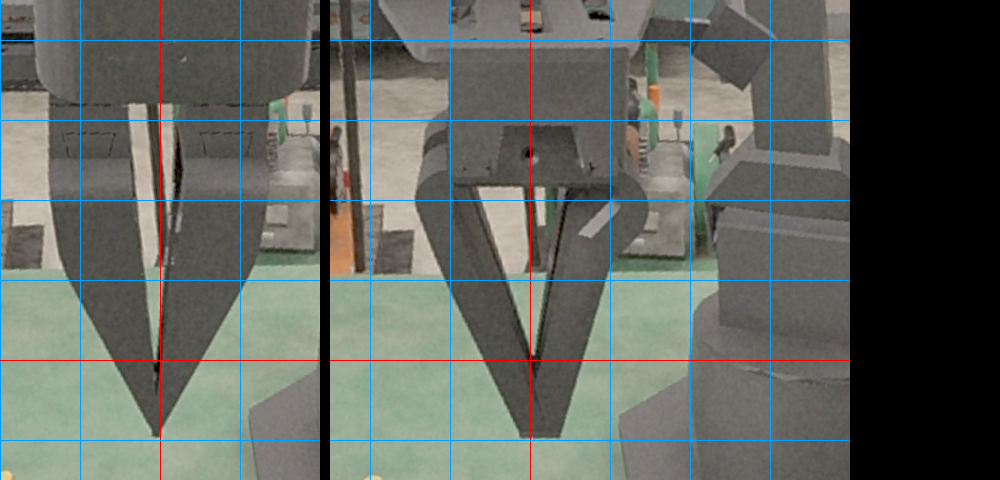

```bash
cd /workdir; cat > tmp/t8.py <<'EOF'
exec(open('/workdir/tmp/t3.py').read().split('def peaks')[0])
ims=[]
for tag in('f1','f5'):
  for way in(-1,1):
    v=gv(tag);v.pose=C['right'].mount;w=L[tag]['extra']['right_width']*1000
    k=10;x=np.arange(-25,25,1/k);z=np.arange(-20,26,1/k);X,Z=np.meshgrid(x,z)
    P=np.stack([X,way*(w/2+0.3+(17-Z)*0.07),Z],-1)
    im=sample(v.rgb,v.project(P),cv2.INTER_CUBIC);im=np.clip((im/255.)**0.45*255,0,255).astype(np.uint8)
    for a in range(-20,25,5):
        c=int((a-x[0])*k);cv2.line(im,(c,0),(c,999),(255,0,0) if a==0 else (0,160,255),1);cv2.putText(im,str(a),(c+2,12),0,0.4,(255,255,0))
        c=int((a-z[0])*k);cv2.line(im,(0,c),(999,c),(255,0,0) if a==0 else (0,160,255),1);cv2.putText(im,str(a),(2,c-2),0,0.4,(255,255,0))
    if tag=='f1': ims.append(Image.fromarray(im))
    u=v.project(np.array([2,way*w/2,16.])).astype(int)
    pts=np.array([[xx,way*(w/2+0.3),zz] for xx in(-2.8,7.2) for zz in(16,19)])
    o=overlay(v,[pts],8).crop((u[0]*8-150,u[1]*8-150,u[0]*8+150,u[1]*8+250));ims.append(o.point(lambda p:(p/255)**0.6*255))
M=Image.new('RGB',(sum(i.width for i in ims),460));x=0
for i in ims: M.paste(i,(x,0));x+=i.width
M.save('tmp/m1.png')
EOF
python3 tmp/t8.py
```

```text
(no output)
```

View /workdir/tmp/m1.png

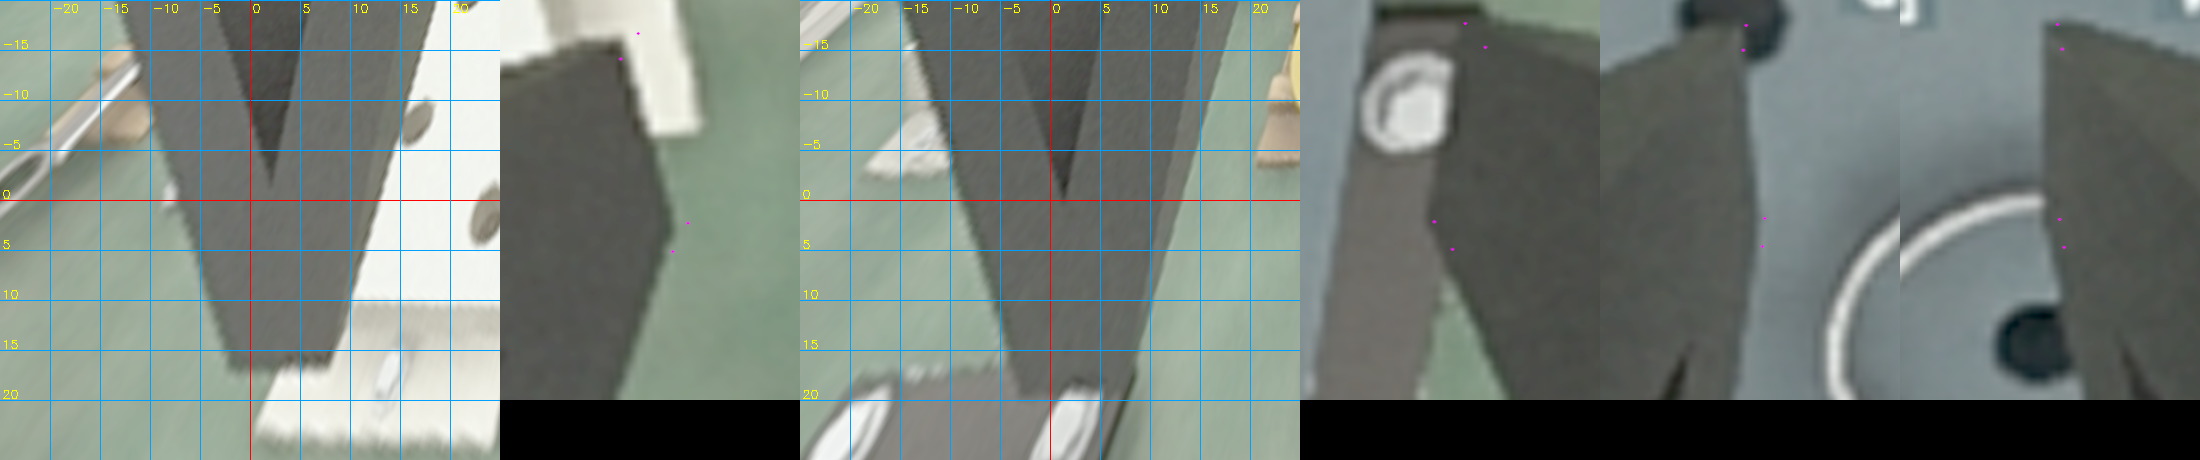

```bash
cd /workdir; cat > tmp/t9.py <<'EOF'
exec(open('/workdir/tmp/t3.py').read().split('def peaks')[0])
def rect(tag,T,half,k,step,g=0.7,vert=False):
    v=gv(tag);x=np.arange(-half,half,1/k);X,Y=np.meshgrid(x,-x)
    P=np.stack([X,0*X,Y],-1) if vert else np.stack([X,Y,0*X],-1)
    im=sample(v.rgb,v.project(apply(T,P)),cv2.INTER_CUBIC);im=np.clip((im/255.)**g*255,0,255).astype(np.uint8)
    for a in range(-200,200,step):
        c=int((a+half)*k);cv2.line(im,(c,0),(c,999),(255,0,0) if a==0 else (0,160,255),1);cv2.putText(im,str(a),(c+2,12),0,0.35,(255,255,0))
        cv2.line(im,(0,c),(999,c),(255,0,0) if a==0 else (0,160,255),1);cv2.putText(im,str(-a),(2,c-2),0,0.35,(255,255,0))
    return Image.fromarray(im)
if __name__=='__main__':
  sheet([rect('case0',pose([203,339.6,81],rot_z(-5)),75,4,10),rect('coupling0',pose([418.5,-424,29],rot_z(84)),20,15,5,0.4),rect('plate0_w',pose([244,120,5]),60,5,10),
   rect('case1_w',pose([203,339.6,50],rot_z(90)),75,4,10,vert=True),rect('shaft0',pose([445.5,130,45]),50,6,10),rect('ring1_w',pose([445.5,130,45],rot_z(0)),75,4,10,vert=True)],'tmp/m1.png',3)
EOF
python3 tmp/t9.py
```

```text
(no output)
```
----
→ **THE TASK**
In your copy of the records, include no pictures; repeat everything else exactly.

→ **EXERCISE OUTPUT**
```bash
cd /workdir; cat > tmp/t8.py <<'EOF'
exec(open('/workdir/tmp/t3.py').read().split('def peaks')[0])
ims=[]
for tag in('f1','f5'):
  for way in(-1,1):
    v=gv(tag);v.pose=C['right'].mount;w=L[tag]['extra']['right_width']*1000
    k=10;x=np.arange(-25,25,1/k);z=np.arange(-20,26,1/k);X,Z=np.meshgrid(x,z)
    P=np.stack([X,way*(w/2+0.3+(17-Z)*0.07),Z],-1)
    im=sample(v.rgb,v.project(P),cv2.INTER_CUBIC);im=np.clip((im/255.)**0.45*255,0,255).astype(np.uint8)
    for a in range(-20,25,5):
        c=int((a-x[0])*k);cv2.line(im,(c,0),(c,999),(255,0,0) if a==0 else (0,160,255),1);cv2.putText(im,str(a),(c+2,12),0,0.4,(255,255,0))
        c=int((a-z[0])*k);cv2.line(im,(0,c),(999,c),(255,0,0) if a==0 else (0,160,255),1);cv2.putText(im,str(a),(2,c-2),0,0.4,(255,255,0))
    if tag=='f1': ims.append(Image.fromarray(im))
    u=v.project(np.array([2,way*w/2,16.])).astype(int)
    pts=np.array([[xx,way*(w/2+0.3),zz] for xx in(-2.8,7.2) for zz in(16,19)])
    o=overlay(v,[pts],8).crop((u[0]*8-150,u[1]*8-150,u[0]*8+150,u[1]*8+250));ims.append(o.point(lambda p:(p/255)**0.6*255))
M=Image.new('RGB',(sum(i.width for i in ims),460));x=0
for i in ims: M.paste(i,(x,0));x+=i.width
M.save('tmp/m1.png')
EOF
python3 tmp/t8.py
```

```text
(no output)
```

View /workdir/tmp/m1.png


```bash
cd /workdir; cat > tmp/t9.py <<'EOF'
exec(open('/workdir/tmp/t3.py').read().split('def peaks')[0])
def rect(tag,T,half,k,step,g=0.7,vert=False):
    v=gv(tag);x=np.arange(-half,half,1/k);X,Y=np.meshgrid(x,-x)
    P=np.stack([X,0*X,Y],-1) if vert else np.stack([X,Y,0*X],-1)
    im=sample(v.rgb,v.project(apply(T,P)),cv2.INTER_CUBIC);im=np.clip((im/255.)**g*255,0,255).astype(np.uint8)
    for a in range(-200,200,step):
        c=int((a+half)*k);cv2.line(im,(c,0),(c,999),(255,0,0) if a==0 else (0,160,255),1);cv2.putText(im,str(a),(c+2,12),0,0.35,(255,255,0))
        cv2.line(im,(0,c),(999,c),(255,0,0) if a==0 else (0,160,255),1);cv2.putText(im,str(-a),(2,c-2),0,0.35,(255,255,0))
    return Image.fromarray(im)
if __name__=='__main__':
  sheet([rect('case0',pose([203,339.6,81],rot_z(-5)),75,4,10),rect('coupling0',pose([418.5,-424,29],rot_z(84)),20,15,5,0.4),rect('plate0_w',pose([244,120,5]),60,5,10),
   rect('case1_w',pose([203,339.6,50],rot_z(90)),75,4,10,vert=True),rect('shaft0',pose([445.5,130,45]),50,6,10),rect('ring1_w',pose([445.5,130,45],rot_z(0)),75,4,10,vert=True)],'tmp/m1.png',3)
EOF
python3 tmp/t9.py
```

```text
(no output)
```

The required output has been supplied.